Anche l’attenzione alle proprietà farmacologiche e nutrizionali del caffè affonda radici profonde nella storia, tuttavia è nell’ultimo decennio che questa è divenuta sempre maggiore. Passò infatti alla storia un’intervista pubblicata sul New York Times (28 ottobre 2003), in cui il dottor Stephen Scheidt, del New York Weill Cornell Medical Center dichiarava che non esistono evidenze scientifiche che dimostrano che 3-4 tazze di caffè al giorno siano in grado di aumentare il rischio di malattie coronariche.
Si tratta, in effetti, di un’opinione largamente condivisibile. Tuttavia è d’obbligo chiarire cosa si intende col termine generico di “tazza di caffè”, che si associa ad un concetto diverso di Paese in Paese. Non solo, il caffè può essere ottenuto con vari metodi. Un espresso doppio, ad esempio, contiene il 35-45% in meno di caffeina (75-80 mg) rispetto ad uno preparato con infusione a gocciolamento (100-115 mg), Il caffè istantaneo contiene, invece, circa 65-70 mg di caffeina, mentre il caffè decaffeinato non ne è del tutto privo (3-5 mg per tazza). Giusto per sfatare un altro falso mito, una tazza di tè contiene invece circa 40 mg di caffeina.

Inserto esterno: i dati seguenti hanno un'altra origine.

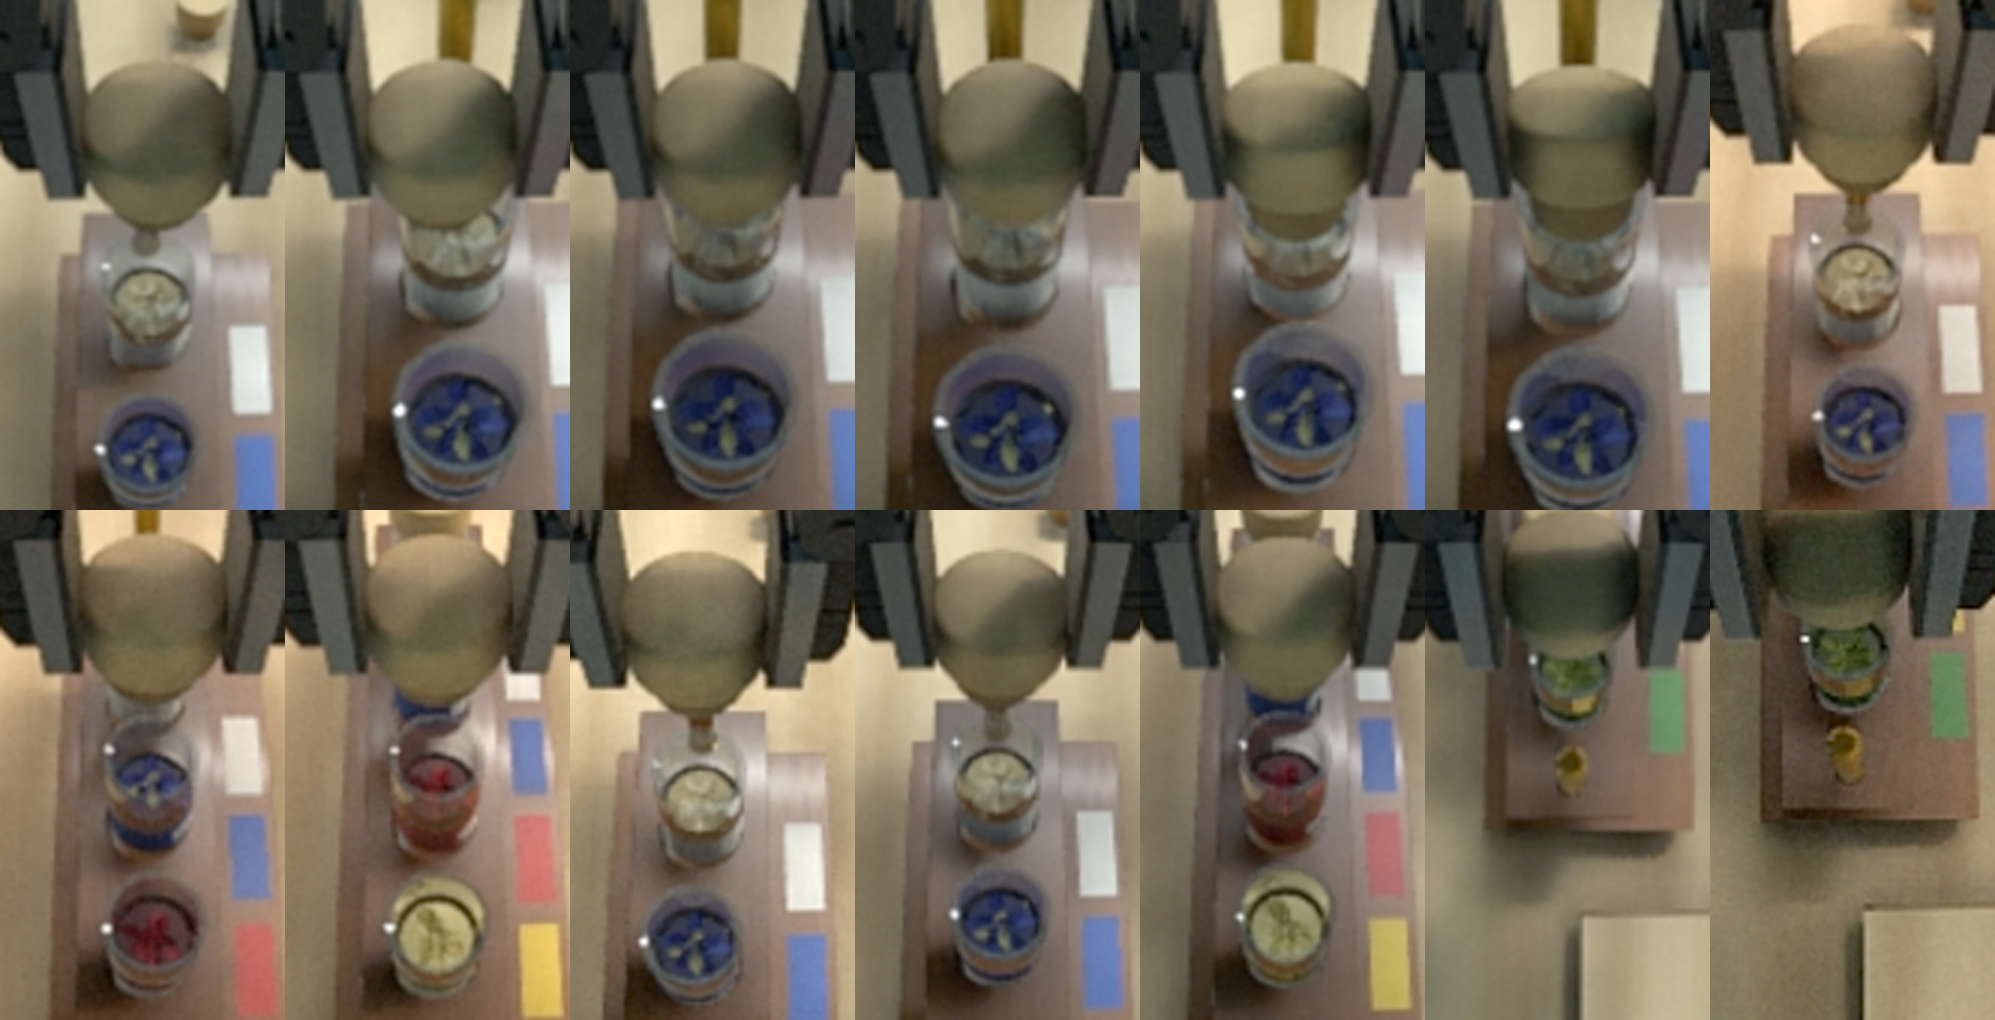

Dal 1990 ad oggi sono stati pubblicati svariati studi epidemiologici sugli effetti del caffè sul sistema cardiovascolare. La maggior parte dei dati disponibili suggeriscono che un consumo moderato di caffeina (meno di 5 tazze al giorno) non aumenti in modo significativo il rischio di infarto miocardio e/o di morte coronarica. I dati relativi ad un introito maggiore sono scarsi e non permettono di giungere a conclusioni valide, anche se emerge una tendenza statisticamente significativa verso l’incremento del rischio col crescere della dose assunta, incremento potenziato dall’eventuale presenza concomitante dei fattori di rischio cardiovascolare classici. In conclusione, sarebbe opportuno seguire un principio precauzionale, limitandosi ad un consumo non eccessivo di bevande contenenti caffeina, come tè e caffè e – soprattutto – evitare il nefasto abbinamento di caffè e sigaretta.